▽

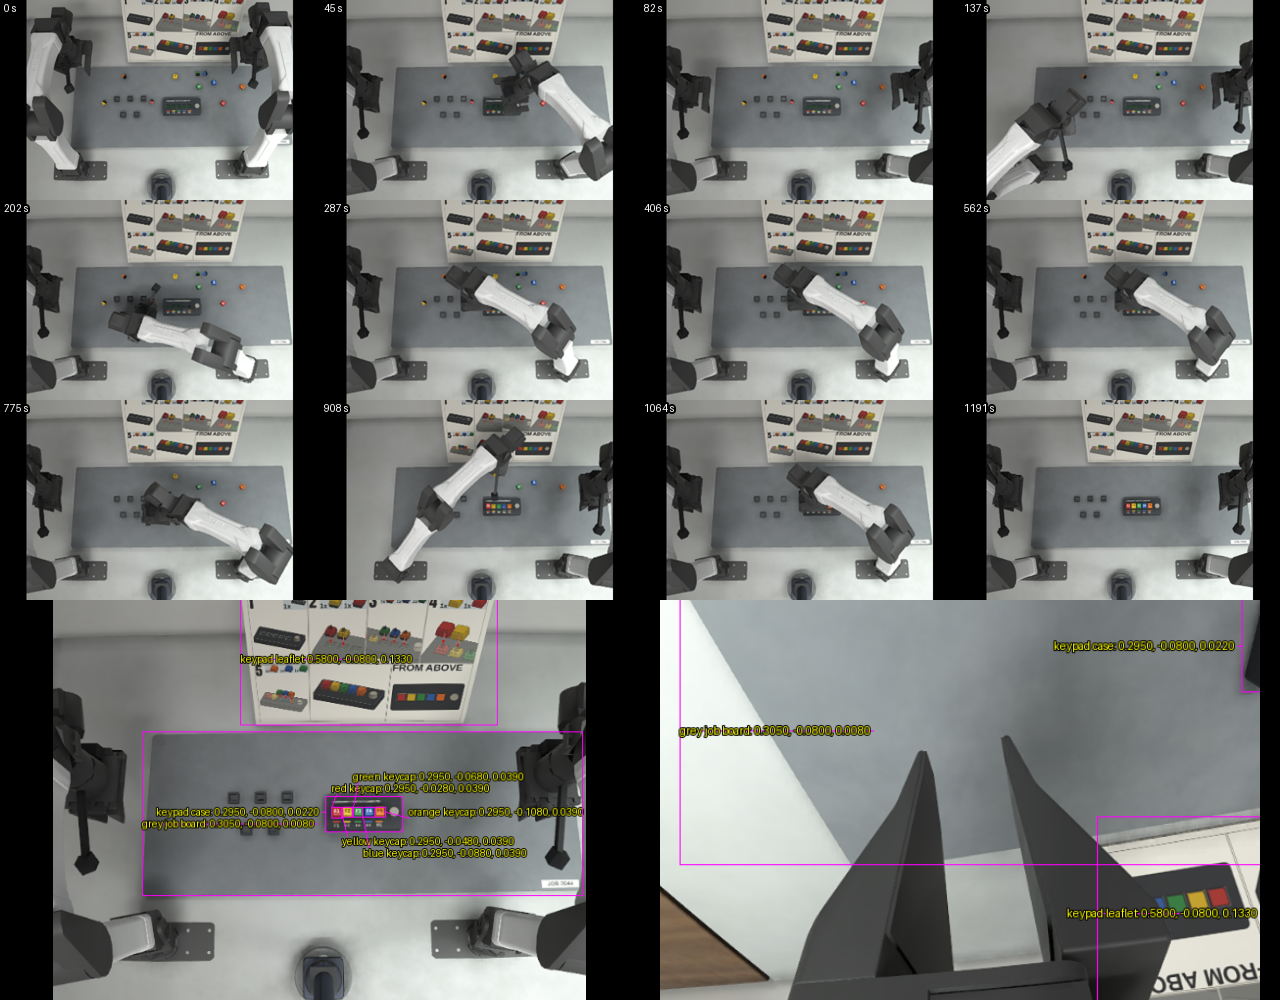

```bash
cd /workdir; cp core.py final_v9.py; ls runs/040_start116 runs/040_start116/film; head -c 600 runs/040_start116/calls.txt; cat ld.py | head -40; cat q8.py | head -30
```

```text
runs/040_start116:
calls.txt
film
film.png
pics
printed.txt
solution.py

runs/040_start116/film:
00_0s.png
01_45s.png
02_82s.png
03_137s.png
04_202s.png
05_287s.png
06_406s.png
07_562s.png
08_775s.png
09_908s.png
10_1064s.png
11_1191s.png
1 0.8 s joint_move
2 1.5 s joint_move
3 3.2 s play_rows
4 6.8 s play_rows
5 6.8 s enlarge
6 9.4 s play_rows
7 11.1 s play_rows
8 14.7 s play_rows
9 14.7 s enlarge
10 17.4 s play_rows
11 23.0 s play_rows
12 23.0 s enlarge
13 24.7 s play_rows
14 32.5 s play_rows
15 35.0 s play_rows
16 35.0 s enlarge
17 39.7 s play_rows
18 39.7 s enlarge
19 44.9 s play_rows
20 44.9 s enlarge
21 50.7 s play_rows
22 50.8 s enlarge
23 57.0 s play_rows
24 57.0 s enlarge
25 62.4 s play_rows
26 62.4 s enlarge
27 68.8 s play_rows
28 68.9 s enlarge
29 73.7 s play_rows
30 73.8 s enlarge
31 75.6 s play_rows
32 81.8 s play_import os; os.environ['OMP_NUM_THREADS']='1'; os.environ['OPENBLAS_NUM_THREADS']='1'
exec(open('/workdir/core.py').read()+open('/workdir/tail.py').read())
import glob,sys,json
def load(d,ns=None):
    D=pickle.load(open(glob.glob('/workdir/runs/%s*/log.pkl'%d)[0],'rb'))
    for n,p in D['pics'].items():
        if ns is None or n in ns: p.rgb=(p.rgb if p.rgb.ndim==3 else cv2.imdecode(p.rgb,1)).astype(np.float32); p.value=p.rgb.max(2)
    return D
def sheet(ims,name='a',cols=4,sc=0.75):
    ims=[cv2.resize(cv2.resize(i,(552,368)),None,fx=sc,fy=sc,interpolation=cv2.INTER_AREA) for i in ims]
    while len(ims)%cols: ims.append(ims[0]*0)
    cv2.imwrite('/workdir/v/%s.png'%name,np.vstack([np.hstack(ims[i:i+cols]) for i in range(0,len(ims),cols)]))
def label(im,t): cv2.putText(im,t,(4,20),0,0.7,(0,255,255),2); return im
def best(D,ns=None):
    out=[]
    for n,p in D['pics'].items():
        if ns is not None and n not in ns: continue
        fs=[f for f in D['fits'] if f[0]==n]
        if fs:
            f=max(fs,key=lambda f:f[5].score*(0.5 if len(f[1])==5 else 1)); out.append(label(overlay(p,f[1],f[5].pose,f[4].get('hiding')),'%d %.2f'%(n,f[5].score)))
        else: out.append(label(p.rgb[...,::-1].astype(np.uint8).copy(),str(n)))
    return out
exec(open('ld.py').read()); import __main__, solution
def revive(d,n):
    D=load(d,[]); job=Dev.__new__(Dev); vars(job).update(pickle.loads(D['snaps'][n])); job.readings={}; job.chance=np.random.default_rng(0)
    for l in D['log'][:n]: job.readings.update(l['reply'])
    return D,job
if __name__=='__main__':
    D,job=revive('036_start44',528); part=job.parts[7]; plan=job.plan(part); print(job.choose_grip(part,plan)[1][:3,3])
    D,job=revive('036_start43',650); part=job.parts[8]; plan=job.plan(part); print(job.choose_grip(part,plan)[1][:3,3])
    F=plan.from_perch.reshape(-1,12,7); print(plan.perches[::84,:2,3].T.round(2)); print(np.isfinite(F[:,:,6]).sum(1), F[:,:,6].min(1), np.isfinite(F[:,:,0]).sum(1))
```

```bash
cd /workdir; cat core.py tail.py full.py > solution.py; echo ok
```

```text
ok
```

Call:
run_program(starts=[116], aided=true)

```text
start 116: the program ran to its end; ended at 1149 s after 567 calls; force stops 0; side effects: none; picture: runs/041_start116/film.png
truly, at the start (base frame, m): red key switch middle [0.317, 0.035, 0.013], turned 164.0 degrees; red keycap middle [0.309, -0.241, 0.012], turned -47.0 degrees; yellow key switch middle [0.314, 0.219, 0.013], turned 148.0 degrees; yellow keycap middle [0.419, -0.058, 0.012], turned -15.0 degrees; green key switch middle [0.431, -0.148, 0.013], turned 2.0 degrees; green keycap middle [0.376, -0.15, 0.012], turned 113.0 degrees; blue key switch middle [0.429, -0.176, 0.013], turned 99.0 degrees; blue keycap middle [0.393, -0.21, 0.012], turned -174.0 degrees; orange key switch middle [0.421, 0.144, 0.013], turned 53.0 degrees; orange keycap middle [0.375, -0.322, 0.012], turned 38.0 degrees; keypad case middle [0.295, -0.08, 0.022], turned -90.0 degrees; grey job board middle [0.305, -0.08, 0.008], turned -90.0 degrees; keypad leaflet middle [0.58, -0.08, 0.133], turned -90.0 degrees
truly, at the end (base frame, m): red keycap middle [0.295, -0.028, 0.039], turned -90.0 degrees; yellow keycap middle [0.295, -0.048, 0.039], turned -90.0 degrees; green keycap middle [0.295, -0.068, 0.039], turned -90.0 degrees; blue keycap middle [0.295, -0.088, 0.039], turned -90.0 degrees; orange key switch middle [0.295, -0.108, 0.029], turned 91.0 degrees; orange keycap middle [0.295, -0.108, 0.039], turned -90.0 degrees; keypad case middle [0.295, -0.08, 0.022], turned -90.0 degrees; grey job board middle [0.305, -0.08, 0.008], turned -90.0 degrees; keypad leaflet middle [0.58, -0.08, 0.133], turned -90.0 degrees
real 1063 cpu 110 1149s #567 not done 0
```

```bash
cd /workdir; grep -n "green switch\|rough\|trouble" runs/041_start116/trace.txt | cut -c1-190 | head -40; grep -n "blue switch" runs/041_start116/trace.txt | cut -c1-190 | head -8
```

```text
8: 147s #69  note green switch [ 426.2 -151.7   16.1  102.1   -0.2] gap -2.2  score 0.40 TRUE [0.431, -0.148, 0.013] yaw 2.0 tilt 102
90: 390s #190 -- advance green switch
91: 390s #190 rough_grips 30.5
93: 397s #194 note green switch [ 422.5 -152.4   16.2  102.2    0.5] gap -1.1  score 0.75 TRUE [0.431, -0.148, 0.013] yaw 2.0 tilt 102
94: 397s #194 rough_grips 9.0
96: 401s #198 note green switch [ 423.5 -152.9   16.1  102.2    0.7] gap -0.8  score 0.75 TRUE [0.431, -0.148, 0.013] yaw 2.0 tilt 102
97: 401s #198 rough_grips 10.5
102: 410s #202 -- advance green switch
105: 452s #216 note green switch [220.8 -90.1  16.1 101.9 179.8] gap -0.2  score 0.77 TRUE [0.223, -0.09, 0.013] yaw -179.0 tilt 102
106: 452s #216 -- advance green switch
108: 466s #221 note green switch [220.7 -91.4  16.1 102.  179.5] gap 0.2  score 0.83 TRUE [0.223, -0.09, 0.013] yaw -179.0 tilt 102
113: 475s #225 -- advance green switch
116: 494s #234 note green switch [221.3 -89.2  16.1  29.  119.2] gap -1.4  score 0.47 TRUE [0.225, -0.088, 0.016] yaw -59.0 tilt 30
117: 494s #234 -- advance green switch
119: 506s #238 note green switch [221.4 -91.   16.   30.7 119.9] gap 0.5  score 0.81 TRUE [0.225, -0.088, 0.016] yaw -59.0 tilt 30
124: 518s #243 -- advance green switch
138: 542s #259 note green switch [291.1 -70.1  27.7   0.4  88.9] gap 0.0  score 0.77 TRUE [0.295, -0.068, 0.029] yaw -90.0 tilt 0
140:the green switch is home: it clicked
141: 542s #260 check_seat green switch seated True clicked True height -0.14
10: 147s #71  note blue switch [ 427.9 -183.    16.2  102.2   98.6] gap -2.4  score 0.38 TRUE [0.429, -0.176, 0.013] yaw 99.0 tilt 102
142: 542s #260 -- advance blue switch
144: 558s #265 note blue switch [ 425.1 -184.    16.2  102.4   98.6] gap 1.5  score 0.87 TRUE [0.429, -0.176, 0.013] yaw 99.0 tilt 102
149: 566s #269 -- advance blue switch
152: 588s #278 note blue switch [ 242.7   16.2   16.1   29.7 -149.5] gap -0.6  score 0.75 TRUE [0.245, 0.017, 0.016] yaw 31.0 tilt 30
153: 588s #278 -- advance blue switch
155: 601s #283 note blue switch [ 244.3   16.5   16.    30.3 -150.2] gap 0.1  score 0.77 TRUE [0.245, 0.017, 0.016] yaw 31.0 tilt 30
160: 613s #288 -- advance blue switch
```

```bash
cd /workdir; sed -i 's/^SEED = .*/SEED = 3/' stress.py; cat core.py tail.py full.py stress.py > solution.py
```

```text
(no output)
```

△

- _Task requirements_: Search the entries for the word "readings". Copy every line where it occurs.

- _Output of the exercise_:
    D=load(d,[]); job=Dev.__new__(Dev); vars(job).update(pickle.loads(D['snaps'][n])); job.readings={}; job.chance=np.random.default_rng(0)
    for l in D['log'][:n]: job.readings.update(l['reply'])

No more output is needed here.